Moving onto Chatham or, if you want to get fancy, the “School District of the Chathams’. It rolled out an eye-popping $99,719,590 as its preliminary 26-27 budget figure. This pulls from a general fund tax levy of $82,734,722, a $3,350,639 debt service tax levy and $187,936 state debt service aid. There’s a $1,649,494 adjustment as a result of the rising health benefit costs every District is grappling with, a $3.5M capital reserve withdrawal for facilities and a max travel expenditure of $102,930.
While Chatham shows up in the top half of our ACFR Dashboard those big numbers get more perspective when you bring it down to a per-pupil comparison to the 6 other Districts. The District is 4th of 7 in total per pupil cost, 3rd in total instruction and 4th in total administration.
Now here is where it gets interesting.
The spending priorities appear solid in some areas – 1st in staff training, 2nd in total special education, 1st in resource room, 1st in co-curriculars, 2nd in Guidance and 1st in Transportation – all arguably student centered services.
Yet….
On our seven-district school performance dashboard, Chatham shows more slippage than residents might expect from a district spending at this level in several categories. Chatham shows up last in ELA on the most recent school performance reports, second to last in Math and remains below its pre-pandemic benchmark. ELA growth lands near or below the low-growth threshold, and math growth also remains meaningfully below its pre-COVID level.
It might help to look at the other categories.
Chatham is 2nd out of 7 on Security spending (starting to see a theme here?), 2nd in Custodial services, 3rd on athletics, 6th in textbooks, 5th in improvement of instruction, and dead last on Bilingual Education.
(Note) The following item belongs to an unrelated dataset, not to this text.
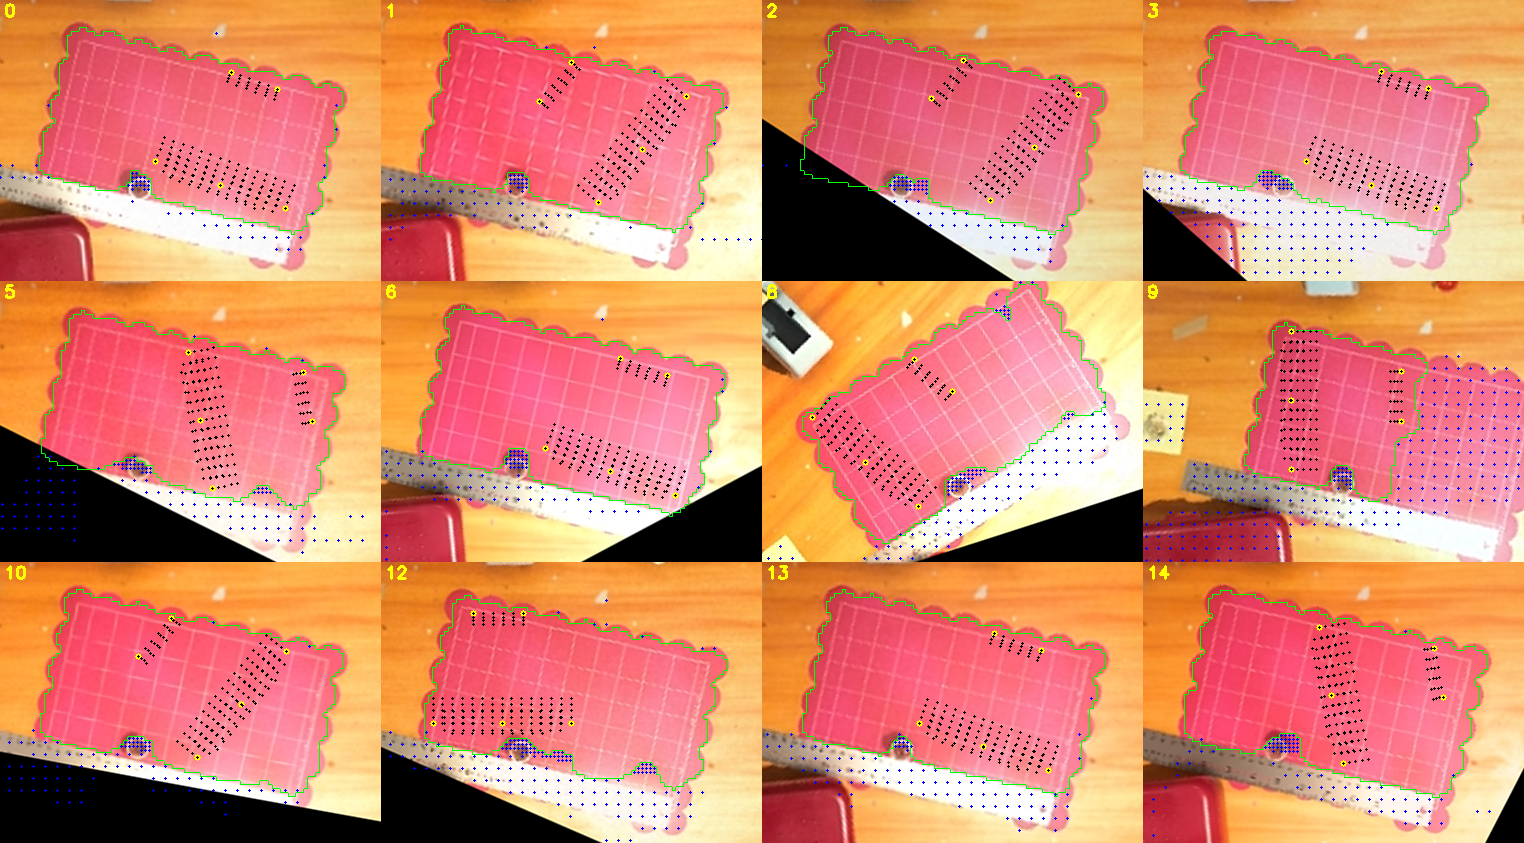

So while the picture is mixed, it offers some clues about what families should ask. Chatham is spending hard in special education, staff training, security, custodial services, and athletics, while ranking lower in textbooks, improvement of instruction, and bilingual education. With math still below pre-COVID levels and growth measures not especially strong, residents have every reason to ask about how well students who fall in the ‘middle’ are being supported and how high funded priorities are decided on.